Le Président Bush a proposé le 7 janvier une loi qui permettrait aux travailleurs immigrés entrés illégalement aux États-Unis, à la condition qu'ils justifient d'un emploi, d'obtenir un statut légal de travailleur temporaire. Cela pourrait concerner de 8 à 14 millions de personnes. Ce statut serait accordé après une démarche conjointe du travailleur et de son employeur. Il serait accordé pour une période de trois ans renouvelable, et renouvelable seulement une fois, si l'on en croit les premières précisions apportées par les conseillers de Bush.

Ce statut permettrait, en théorie, à ces travailleurs de bénéficier des mêmes droits que les autres travailleurs. Il leur permettrait aussi de pouvoir effectuer des voyages vers leur pays d'origine.

Bien évidemment, chacun a remarqué le fort relent électoral d'une telle proposition. Au moment où s'ouvre une année d'élections, dont la présidentielle, George W. Bush, candidat non déclaré du Parti Républicain, serait satisfait de pouvoir obtenir les voix des électeurs d'origine hispanique, dont les vues sont réputées être proches des siennes sur les questions de religion et de sécurité.

De tels doutes naissent de l'examen des dispositions mêmes de la proposition de Bush. En effet, que se passera-t-il pour les immigrés qui se seront déclarés, auront obtenu ce statut, et qui, au bout de six ans, se verront recommander, voire ordonner, de retourner dans leur pays d'origine? En théorie, ces travailleurs, ayant acquis ce nouveau statut, pourraient entamer les (longues) démarches pour obtenir la fameuse "carte verte" qui est un permis de résidence permanent. Mais les officiels eux-mêmes reconnaissent que ce marathon peut durer plus de six ans et donc, à son issue, laisser les candidats dans le vide. Une porte-parole de l'organisation de défense des droits de ces travailleurs The National Council of La Raza, a exprimé ainsi ses doutes: "Ils demandent aux immigrés de s'engager par écrit pour une régularisation qui va plus probablement assurer leur départ que leur résidence permanente."

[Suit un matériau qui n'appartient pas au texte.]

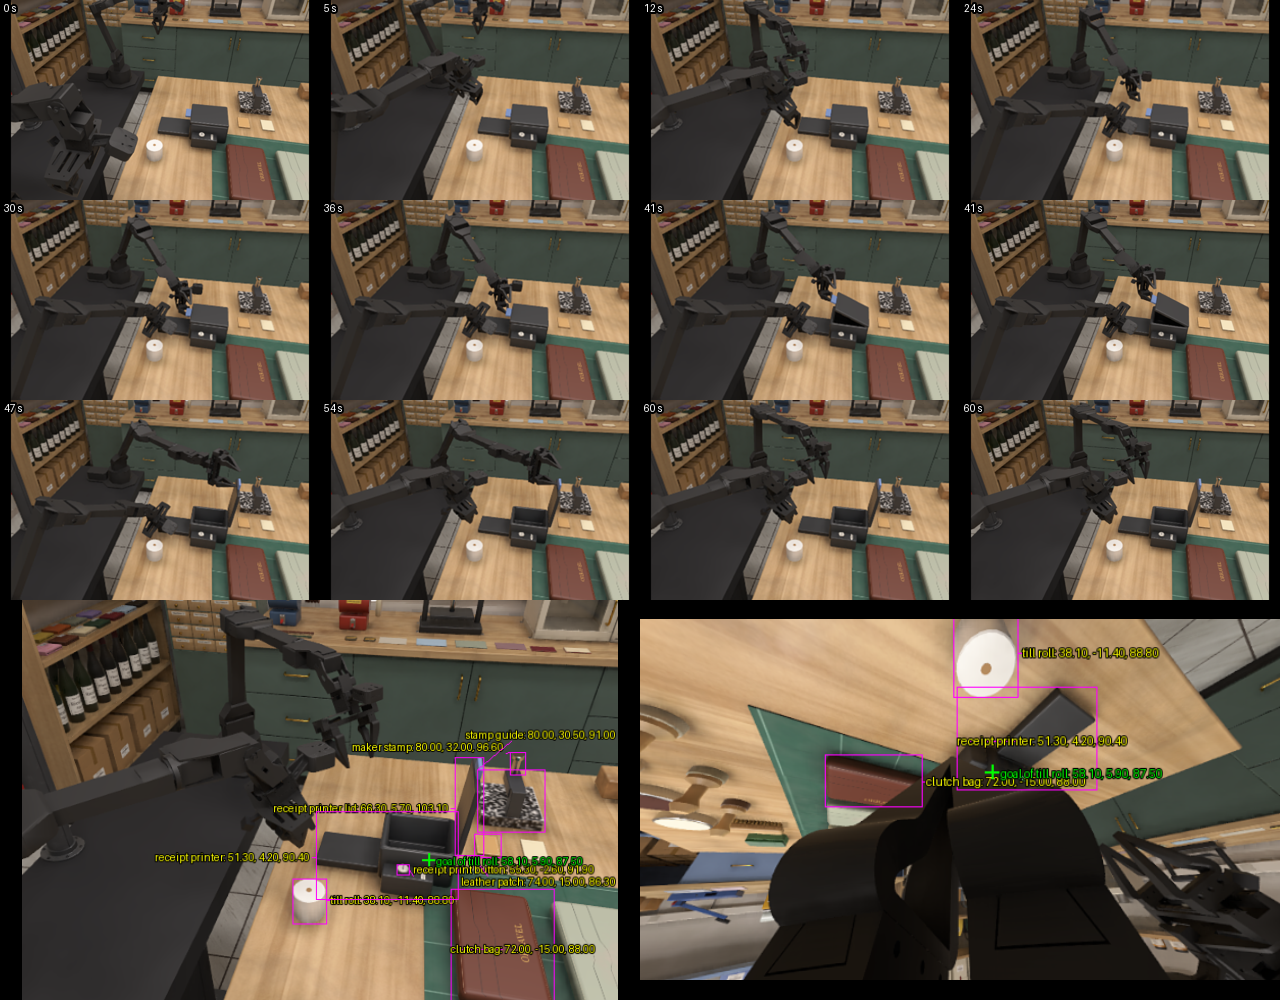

Les travailleurs immigrés des États-Unis, venus majoritairement des pays d'Amérique latine, en particulier du Mexique, paient un lourd tribut à leur participation à la vie économique de la première puissance mondiale. Comme les peuples de leurs pays d'origine paient un lourd tribut à la domination impérialiste, et d'abord celle des États-Unis, dans leur hémisphère. Chacun sait les énormes obstacles que l'État américain met à l'entrée d'immigrés qui, qu'ils soient clandestins ou pas, seront ensuite relégués aux tâches les plus ingrates et privés de nombreux droits élémentaires.

Le président Bush, dans le discours présentant sa proposition, s'est permis de dire: "Nous devons nous assurer que les nouveaux citoyens connaissent, non seulement les événements de notre histoire, mais les idéaux qui ont donné vie à cette histoire." Les milliers de migrants morts au cours de tentatives pour rejoindre les États-Unis, les conditions souvent abominables dans lesquelles les employeurs, petits ou grands, maintiennent ces travailleurs, témoignent de la façon dont s'incarnent ces "idéaux" de la bourgeoisie américaine.

Jean MASSARDIER

Quelques chiffres

Les recensements ont établi qu'entre 1990 et 2000, la population des États-Unis a augmenté de 32,6 millions. L'augmentation de la population immigrée est estimée à 14,1 million, soit 43,4% de l'augmentation totale.

Le même Bureau du Recensement estime qu'en 2000, sur une population laborieuse totale de 149 millions de personnes, les immigrés comptaient pour 19 millions, soit près de 13%. Ce pourcentage se monte à 15,6% pour le Texas, 23,4% pour la Floride, 24,8% pour l'État de New-York et 31% pour la Californie.